Edward Love

ALEGRA : an arbitrary Lagrangian-Eulerian multimaterial, multiphysics code.

ALEGRA is an arbitrary Lagrangian-Eulerian (multiphysics) computer code developed at Sandia National Laboratories since 1990. The code contains a variety of physics options including magnetics, radiation, and multimaterial flow. The code has been developed for nearly two decades, but recent work has dramatically improved the code’s accuracy and robustness. These improvements include techniques applied to the basic Lagrangian differencing, artificial viscosity and the remap step of the method including an important improvement in the basic conservation of energy in the scheme. We will discuss the various algorithmic improvements and their impact on the results for important applications. Included in these applications are magnetic implosions, ceramic fracture modeling, and electromagnetic launch.

A multi-scale Q1/P0 approach to langrangian shock hydrodynamics.

A new multi-scale, stabilized method for Q1/P0 finite element computations of Lagrangian shock hydrodynamics is presented. Instabilities (of hourglass type) are controlled by a stabilizing operator derived using the variational multi-scale analysis paradigm. The resulting stabilizing term takes the form of a pressure correction. With respect to currently implemented hourglass control approaches, the novelty of the method resides in its residual-based character. The stabilizing residual has a definite physical meaning, since it embeds a discrete form of the Clausius-Duhem inequality.
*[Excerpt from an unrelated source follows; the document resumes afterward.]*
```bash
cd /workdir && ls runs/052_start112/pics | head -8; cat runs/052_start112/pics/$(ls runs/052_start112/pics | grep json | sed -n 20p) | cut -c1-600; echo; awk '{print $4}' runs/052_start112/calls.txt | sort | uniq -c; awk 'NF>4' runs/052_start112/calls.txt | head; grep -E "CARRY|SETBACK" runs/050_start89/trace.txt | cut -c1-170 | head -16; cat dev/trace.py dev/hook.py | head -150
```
Effectively, the proposed stabilization samples and acts to counter the production of entropy due to numerical instabilities. The proposed technique is applicable to materials with no shear strength, for which there exists a caloric equation of state. The stabilization operator is incorporated into a mid-point, predictor/multi-corrector time integration algorithm, which conserves mass, momentum and total energy. Encouraging numerical results in the context of compressible gas dynamics confirm the potential of the method.

Stability analysis of a predictor/multi-corrector method for staggered-grid Lagrangian shock hydrodynamics

This article presents the complete von Neumann stability analysis of a predictor/multi-corrector scheme derived from an implicit mid-point time integrator often used in shock hydrodynamics computations in combination with staggered spatial discretizations. It is shown that only even iterates of the method yield stable computations, while the odd iterates are, in the most general case, unconditionally unstable. These findings are confirmed by, and illustrated with, a number of numerical computations. Dispersion error analysis is also presented.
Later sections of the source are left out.